Smashbox Cosmetics - Influencer Strategy

Rebuild

Smashbox had an influencer program. What it didn't have was an influencer strategy. The existing roster wasn't aligned to the brand's aesthetic or repositioning, the content it produced underperformed against industry benchmarks, and the program had no clear framework for evaluating who the brand should be working with or why.

The rebuild started from first principles. The brief wasn't "find better influencers," it was to redefine how the brand showed up in the creator space entirely. That meant shifting from a follower-count-first casting model to one driven by content quality, aesthetic fit, and audience alignment. It meant moving the brand toward motion-driven, platform-native content at a time when the industry was still catching up to TikTok and Reels. And it meant building an infrastructure, i.e. casting criteria, briefing frameworks, performance benchmarks, that could scale beyond any single campaign.

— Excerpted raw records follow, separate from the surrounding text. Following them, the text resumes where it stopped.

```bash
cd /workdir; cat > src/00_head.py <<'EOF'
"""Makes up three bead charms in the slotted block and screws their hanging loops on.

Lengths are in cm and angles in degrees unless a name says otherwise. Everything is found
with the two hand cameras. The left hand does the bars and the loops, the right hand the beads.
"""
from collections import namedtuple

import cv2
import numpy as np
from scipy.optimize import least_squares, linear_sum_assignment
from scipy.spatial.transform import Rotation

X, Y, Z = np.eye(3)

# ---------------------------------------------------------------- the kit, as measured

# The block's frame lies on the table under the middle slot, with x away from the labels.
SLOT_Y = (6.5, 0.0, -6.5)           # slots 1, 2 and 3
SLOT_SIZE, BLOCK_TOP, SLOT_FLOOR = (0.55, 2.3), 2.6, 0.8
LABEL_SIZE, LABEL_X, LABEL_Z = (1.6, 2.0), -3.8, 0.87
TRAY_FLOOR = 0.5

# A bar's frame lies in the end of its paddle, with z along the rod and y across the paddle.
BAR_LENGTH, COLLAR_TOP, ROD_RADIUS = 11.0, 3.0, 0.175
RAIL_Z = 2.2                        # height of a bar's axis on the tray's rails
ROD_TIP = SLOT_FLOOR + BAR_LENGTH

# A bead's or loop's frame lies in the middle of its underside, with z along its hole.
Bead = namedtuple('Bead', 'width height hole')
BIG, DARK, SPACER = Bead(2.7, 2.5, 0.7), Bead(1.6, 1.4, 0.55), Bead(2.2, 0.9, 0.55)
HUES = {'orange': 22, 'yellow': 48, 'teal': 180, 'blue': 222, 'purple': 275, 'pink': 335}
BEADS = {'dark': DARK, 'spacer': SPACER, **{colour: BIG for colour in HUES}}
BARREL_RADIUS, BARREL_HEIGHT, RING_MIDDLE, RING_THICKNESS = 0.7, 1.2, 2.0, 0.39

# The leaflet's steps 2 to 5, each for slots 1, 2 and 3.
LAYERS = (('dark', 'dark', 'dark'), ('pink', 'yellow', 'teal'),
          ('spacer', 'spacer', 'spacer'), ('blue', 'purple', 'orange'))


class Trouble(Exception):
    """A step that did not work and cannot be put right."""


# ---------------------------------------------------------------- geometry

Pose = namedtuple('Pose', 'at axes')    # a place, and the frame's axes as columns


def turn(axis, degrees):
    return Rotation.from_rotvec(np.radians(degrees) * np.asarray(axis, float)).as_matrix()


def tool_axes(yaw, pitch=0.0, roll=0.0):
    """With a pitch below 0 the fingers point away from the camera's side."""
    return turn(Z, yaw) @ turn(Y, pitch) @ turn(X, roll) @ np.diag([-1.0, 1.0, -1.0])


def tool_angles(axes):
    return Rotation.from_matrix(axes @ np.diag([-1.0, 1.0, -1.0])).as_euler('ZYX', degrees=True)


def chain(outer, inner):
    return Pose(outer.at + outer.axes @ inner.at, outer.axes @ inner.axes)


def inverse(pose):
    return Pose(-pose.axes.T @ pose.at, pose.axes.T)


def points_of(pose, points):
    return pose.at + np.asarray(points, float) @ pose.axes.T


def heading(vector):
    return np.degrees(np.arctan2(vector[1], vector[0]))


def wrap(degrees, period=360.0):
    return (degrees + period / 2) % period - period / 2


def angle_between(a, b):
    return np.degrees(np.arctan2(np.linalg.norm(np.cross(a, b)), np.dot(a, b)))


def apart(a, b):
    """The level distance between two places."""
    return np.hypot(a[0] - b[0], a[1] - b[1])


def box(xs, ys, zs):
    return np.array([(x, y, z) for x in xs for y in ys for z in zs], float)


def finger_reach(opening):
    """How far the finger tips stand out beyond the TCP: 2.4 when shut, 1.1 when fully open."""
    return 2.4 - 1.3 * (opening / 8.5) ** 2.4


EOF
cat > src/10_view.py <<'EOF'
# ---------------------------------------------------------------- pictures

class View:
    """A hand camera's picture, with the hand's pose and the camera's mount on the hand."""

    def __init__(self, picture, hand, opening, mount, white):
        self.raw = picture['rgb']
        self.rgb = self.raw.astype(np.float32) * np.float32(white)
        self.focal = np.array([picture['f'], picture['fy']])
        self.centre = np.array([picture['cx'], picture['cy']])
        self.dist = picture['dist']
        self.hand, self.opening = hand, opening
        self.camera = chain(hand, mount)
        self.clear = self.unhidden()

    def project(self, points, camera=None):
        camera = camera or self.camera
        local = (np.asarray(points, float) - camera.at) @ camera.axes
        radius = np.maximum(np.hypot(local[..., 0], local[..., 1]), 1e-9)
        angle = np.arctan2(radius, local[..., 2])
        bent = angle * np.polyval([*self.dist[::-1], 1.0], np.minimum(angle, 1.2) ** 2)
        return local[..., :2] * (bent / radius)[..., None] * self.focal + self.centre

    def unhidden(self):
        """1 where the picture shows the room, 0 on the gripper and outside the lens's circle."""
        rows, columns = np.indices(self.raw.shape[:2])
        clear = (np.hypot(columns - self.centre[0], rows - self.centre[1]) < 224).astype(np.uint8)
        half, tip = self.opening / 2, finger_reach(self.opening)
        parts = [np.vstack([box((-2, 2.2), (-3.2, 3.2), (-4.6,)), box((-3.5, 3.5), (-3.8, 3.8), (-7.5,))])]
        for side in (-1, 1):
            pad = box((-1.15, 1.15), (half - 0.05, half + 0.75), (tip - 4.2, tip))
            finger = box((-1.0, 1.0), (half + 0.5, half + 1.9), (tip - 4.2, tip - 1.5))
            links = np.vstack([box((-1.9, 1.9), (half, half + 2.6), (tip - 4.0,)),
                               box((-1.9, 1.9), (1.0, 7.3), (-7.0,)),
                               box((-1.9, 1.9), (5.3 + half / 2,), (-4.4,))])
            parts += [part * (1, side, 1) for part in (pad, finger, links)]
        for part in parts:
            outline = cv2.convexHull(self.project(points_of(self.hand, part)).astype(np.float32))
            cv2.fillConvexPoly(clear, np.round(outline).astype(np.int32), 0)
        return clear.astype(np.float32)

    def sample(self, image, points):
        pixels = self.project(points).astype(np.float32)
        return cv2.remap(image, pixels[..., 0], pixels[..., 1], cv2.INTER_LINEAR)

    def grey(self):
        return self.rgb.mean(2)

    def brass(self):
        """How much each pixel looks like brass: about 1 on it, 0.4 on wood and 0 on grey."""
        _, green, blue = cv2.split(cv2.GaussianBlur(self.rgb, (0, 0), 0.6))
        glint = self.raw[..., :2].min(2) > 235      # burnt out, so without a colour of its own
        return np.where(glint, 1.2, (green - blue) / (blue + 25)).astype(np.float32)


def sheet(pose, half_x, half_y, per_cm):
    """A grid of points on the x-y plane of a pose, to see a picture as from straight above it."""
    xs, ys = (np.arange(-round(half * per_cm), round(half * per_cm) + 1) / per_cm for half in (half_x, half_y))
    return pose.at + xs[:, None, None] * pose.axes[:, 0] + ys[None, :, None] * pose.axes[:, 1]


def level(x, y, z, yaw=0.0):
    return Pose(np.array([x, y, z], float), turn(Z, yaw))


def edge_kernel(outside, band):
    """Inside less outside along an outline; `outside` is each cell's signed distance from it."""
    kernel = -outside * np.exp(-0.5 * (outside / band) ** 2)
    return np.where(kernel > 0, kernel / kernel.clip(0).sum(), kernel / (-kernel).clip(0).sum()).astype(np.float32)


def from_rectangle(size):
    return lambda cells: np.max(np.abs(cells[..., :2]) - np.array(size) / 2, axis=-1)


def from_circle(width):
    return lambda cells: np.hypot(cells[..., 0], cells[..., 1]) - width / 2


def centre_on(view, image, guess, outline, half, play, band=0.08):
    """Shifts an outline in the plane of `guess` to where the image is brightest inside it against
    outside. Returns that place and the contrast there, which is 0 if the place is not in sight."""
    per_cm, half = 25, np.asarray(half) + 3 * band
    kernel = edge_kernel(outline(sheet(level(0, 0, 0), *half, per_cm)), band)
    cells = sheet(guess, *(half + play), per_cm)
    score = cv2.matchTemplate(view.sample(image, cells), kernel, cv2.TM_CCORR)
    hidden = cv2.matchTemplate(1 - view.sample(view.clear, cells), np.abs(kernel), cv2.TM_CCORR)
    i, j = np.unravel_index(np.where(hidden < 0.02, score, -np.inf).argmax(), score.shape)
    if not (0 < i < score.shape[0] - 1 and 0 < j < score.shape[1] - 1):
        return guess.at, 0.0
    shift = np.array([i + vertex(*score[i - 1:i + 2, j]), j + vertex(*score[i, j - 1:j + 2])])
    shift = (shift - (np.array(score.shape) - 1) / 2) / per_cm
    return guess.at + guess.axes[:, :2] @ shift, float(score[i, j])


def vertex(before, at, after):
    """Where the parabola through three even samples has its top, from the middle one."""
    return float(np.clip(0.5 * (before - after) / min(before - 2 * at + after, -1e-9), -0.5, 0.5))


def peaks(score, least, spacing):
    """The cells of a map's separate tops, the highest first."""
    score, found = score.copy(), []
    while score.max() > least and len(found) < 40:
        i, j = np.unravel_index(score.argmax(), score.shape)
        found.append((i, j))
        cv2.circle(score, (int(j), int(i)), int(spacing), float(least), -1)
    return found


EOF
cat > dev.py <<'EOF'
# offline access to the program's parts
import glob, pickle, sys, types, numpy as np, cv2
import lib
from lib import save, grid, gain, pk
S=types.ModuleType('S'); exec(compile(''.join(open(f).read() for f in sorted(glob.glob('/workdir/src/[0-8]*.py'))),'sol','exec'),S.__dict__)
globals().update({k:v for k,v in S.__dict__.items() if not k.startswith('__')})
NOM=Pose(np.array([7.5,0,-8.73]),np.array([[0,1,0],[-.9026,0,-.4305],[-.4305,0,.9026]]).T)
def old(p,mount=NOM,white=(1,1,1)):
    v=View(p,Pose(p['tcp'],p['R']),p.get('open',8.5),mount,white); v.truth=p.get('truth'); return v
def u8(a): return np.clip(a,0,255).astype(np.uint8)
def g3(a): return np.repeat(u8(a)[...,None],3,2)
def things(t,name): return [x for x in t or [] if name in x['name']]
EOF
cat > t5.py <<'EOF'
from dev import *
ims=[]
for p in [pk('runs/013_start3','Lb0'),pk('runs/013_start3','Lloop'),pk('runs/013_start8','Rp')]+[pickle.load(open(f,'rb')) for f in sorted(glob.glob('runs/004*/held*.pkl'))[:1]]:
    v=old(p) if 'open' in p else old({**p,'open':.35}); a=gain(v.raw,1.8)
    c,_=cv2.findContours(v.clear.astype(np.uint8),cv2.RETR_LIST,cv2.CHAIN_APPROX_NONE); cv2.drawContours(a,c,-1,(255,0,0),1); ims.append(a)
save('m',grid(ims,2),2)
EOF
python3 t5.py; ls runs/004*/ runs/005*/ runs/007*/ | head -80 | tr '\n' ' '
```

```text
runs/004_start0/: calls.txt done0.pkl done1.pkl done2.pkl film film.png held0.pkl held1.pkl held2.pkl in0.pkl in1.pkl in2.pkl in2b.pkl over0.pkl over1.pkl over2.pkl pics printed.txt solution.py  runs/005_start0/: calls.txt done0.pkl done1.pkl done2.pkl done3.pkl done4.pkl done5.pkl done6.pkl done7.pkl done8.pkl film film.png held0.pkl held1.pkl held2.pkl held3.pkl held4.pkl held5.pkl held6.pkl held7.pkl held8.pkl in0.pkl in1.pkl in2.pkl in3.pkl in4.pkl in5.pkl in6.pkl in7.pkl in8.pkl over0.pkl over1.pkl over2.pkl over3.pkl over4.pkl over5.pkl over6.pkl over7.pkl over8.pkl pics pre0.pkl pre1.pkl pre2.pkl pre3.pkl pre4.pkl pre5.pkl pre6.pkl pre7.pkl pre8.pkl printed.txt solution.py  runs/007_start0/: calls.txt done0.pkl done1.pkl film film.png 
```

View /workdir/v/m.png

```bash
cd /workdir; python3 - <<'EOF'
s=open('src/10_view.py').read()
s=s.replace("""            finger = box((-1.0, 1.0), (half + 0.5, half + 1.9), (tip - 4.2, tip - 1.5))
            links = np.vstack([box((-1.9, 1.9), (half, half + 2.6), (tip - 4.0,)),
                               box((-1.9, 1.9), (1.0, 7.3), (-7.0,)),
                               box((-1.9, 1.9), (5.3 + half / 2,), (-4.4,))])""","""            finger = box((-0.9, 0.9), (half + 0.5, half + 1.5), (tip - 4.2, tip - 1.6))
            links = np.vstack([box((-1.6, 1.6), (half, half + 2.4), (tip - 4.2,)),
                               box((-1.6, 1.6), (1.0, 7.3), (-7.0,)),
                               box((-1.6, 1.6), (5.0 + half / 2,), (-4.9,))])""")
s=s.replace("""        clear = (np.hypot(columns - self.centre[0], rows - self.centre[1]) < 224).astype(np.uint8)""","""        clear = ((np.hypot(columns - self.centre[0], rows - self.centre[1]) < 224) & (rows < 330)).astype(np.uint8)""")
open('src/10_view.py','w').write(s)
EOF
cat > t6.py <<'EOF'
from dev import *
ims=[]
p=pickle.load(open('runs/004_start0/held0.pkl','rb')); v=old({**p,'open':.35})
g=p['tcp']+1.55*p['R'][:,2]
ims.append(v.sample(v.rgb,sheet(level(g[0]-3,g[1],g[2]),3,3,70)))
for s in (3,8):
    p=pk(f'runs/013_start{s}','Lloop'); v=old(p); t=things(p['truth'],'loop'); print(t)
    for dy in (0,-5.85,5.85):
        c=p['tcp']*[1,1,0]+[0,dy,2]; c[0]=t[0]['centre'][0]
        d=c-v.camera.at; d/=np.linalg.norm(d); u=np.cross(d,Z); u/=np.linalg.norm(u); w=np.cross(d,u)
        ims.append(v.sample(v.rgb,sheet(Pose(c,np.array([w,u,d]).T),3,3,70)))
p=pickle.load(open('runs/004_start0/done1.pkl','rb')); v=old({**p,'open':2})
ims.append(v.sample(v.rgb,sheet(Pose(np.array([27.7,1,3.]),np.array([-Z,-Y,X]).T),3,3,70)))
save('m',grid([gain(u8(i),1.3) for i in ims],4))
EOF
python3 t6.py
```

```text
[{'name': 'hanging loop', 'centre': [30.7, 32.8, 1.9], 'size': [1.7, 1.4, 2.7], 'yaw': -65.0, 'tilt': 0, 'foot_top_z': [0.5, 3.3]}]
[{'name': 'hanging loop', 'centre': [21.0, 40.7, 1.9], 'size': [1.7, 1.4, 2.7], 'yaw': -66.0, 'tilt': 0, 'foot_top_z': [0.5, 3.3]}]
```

In my first six months, fifty-plus new paid partners were identified and onboarded and more than ten paid campaigns ran across the balance of the year. The results: reach grew by 130% and EMV improved 100% year over year. Our Halo Tinted Moisturizer sustain campaign delivered +48% EMV, +450% impressions, and +620% engagements over the prior campaign, while coming in 21% under budget on talent fees.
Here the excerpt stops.